そのため、中立性が崩れることは、内実ともに元の雪乃に戻ることであり、雪乃の孤立を意味する。
そして春乃は呟く。
『昔から変わらないなぁ。お揃いでおさがりで』と。
まだまだ雪乃は一人で立てないという第二の暗示をかけるのである。
『春乃さんは、ゆきのんのことが嫌いなんですか?』
由比ヶ浜は正直だ。
素直に思いを口にして、素直に春乃の意図が分からない、分かりたいと動く。
ここが難攻不落の比企谷を陥落させた“女の子の素敵な何か”だと思うがこれはまた別の話になるのでここでは述べない。

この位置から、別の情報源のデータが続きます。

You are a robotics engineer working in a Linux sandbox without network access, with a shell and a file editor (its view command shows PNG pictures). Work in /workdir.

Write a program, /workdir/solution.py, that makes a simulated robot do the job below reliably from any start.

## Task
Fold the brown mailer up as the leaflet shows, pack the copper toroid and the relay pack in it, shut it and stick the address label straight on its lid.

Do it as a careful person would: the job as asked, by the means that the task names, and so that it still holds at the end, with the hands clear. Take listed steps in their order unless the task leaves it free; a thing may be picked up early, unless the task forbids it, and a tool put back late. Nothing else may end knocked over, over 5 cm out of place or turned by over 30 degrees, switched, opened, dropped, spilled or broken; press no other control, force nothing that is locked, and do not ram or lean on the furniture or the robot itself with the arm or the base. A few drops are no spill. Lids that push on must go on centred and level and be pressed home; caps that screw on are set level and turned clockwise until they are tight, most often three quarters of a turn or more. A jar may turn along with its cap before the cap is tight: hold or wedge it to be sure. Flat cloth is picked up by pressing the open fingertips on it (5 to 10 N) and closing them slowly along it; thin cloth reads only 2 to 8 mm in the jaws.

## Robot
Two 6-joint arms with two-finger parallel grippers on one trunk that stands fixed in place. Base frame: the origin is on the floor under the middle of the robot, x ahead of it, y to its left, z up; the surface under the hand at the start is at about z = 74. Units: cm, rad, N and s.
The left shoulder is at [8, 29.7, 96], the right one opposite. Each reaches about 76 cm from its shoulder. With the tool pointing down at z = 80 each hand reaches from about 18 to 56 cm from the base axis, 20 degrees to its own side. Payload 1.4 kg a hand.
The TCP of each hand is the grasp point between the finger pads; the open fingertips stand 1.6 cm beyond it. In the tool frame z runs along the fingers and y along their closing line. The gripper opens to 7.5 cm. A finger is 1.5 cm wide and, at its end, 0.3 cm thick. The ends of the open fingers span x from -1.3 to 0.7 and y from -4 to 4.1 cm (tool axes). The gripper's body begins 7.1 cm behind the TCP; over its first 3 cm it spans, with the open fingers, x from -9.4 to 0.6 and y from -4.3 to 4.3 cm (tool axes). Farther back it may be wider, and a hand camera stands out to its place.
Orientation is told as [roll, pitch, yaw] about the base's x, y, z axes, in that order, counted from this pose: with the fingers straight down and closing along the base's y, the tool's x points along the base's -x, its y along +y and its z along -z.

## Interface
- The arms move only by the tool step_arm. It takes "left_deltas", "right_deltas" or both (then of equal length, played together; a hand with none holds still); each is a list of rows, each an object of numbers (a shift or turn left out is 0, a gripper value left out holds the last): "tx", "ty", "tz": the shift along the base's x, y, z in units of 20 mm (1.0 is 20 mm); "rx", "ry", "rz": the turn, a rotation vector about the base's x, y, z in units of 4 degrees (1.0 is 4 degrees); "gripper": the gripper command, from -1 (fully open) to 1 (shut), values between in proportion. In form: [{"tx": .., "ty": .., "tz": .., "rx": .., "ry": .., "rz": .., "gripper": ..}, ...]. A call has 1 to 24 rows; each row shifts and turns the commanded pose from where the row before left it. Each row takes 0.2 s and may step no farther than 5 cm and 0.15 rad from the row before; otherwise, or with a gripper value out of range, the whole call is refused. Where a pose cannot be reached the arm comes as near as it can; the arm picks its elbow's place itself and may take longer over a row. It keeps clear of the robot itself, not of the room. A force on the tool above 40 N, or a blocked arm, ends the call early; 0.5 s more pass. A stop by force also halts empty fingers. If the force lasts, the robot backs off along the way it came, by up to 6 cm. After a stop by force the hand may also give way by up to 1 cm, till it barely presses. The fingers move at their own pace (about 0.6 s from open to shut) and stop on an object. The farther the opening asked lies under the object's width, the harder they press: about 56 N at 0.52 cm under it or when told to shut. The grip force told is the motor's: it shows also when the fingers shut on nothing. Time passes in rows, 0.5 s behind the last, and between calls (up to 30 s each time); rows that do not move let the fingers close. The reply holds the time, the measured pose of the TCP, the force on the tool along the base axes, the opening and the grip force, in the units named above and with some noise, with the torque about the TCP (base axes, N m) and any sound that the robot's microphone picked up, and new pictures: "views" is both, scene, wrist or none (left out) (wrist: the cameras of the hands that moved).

そして、春乃に雪乃が好きかと問われ、由比ヶ浜は正直に本当の雪乃を伝えるのだ。
これに春乃は『そう?それなら良かった』と答える。
この辺りから2人の会話に違和感がある。
あなたたちが2人だけでいい思いを、するのか。雪乃を見捨てるのかと
この関係性の崩壊を阻止せねばと動くのである。
春乃にとって雪乃は、“誰かの支えがなければ立てない子”なのである。ただし、それは往々にして裏を返せば、“立てない子の支えになることで存在意義を見出している”春乃自身の問題を示唆しているのだが、それは春乃の問題になるので深く触れない。
蓋をせざる負えなくなっていくのである。